Following our article on graphic hardware accelerated solution for the cloud we would like to come back on the cloud gaming landscape today to grasp its progress 2 years now from its first introduction. Cloud gaming buzzed the game industry during the last GDC with both the launch of the NVIDIA GAAS (Game As A Service) platform and the SHINRA tech demo showing what the potential of the technology is all about. While the technical paper is not new, its implementation in a business model and service is somewhat a challenge crossing all the layers of the industry from a low level tech point of view involving B2B solution to the very end leaf of the consumption pattern of its B2C model. We would like in this article to cover the main change involved in those layers.

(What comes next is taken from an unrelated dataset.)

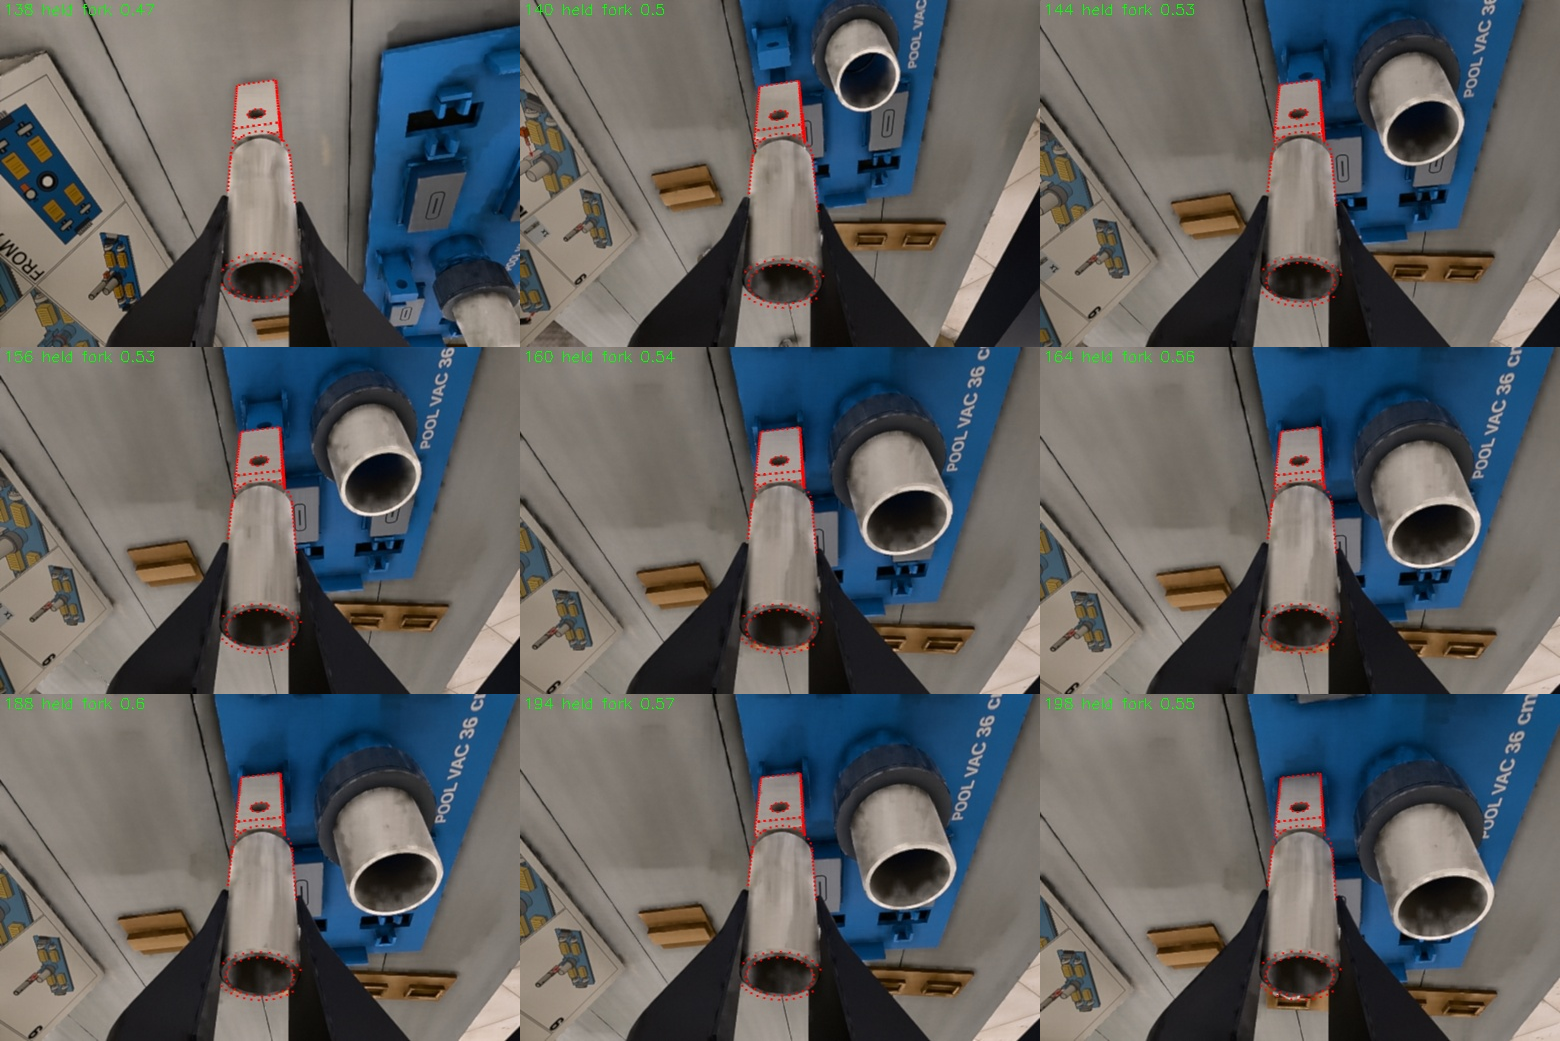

The term “cloud gaming” is today often confused with the side service offered in the cloud from game console makers. For instance the strong shift to the cloud showcased by Microsoft for its XBox user service. Those extra storage solution, account management or sharing solution even deeply infused in the gaming platform are not cloud gaming, so we would like to focus on the GAAS, first introduced by NVIDIA 2 years ago during the GDC 2013. The concept of GAAS is fairly simple: forward user game pad inputs to the cloud then stream the resulted screen back to his screen. By abstracting the hardware layer GAAS also abstract the specification limit of the device. So any H.264 or like enabled hardware is a potential console-like AAA game device, including smartphone, tablet and smart-TV without any need to install nor download. But as attracting the idea is, and as pointed out by Jen-Hsun Huang during the GDC 2015 everything about the clouds often turn out to be a tricky challenge.
. GRID First introduction in 2013. © NVIDIA
Hardware layer
As an implementation, GAAS has to be done on the top of a virtual layer of hardware that allow GPU workload. Three options are actually offered by virtualization vendors: full virtual GPU (or vGPU), dedicated GPU or shared GPU. Only the last 2 make sense from a game UX point of view due to latency concerns, then only the last one make sense from a business model point of view. But scalability of shared GPU is not as easy as the CPU one due to shared memory bottleneck across GPU cluster and synchronization of the parallel task. Actual Graphic card architecture allow a fix amount of physical per-card user and effort are made by GPU vendors to allow full virtualization of the GPGPU workload: AMD offers the SKY technology where NVIDIA offers its GRID solution. Then an other option would make sense: to get rid of this “physical GPU cluster on top of CPU cluster” challenge that represent GPGPU in the cloud by sandboxing all computing task on a CPU based cluster. For instance using a Intel Phy based cluster. But as we will see with the business perspective, middleware and game engine already fostered cloud gaming in a GPU based infrastructure.
Cloud Layer
The direct clients of the cloud gaming infrastructure are game publishers. The design behind game execution is more like a render-farm blueprint than a real scaled and balanced database software. From a cloud management, gaming is all about GPU local memory versus global memory management. Game experience also means optimization of this process and by means using GPU vendors provided middleware.
© 2011-2015 VirtualizationMatrix.com
Development layer
Game engine doesn’t actually provide any compile time optimization targeting the cloud. We are not talking about low-level optimization as the virtualization layer doesn’t take advantage of any of it. So 2 options are left to game studio: The first one is implementing actual title almost right out of the box in the cloud. This is obviously cost-free but doesn’t take any advantage of the cloud platform like scaling any of its features: open game world, multi-users, etc… The second would be a complete support from both the cloud and hardware vendor for this very custom target that represent the cloud, somehow on a title basis.
Business layer
Certainly the most interesting challenge in cloud gaming are the B2B alliances behind a solution. There are actually two main pattern in the cloud gaming ecosystem today. In one hand you have this “on the top of game industry” move driven by NVIDIA that force the switch to the cloud without any strong need of re-factoring the product. This is appealing for a short term point of view where industry players can find their place in this new market. But it is limited to the short term as cloud gaming can only be appreciated with the scale it represents, and this do need re-factoring the development of the product. In an other hand we have already cloud ready technologies specialized in the game industry like SHINRA, allowing the full power of the cloud but requiring first a cloud specific design and implementation. This last move is more middle/long-term oriented but showcase even today what the future of gaming is all about.
To illustrate those two scopes we will focus on two main players, each representing a clear approach of those strategies: NVIDIA and SQUARE ENIX. Please read “Cloud Gaming in real world: NVIDIA and SHINRA” here.
User layer
Obvious benefit from an UX is the cut of download and install process. “Click and play” is certainly one of the key factor of the cloud success. It also means that user will want to “taste” the product on the fly before buying. The actual music and app store are very close to what cloud gaming can offer to gamers. Then, from a pure game UX perspective we have massive online multi-users game yet to be defined as none of the game today showcase the amount of user that the cloud can handle. Same about massive IA agent amount, monumental physic based environment to say the least, promising bright future for this stronger and stronger industry.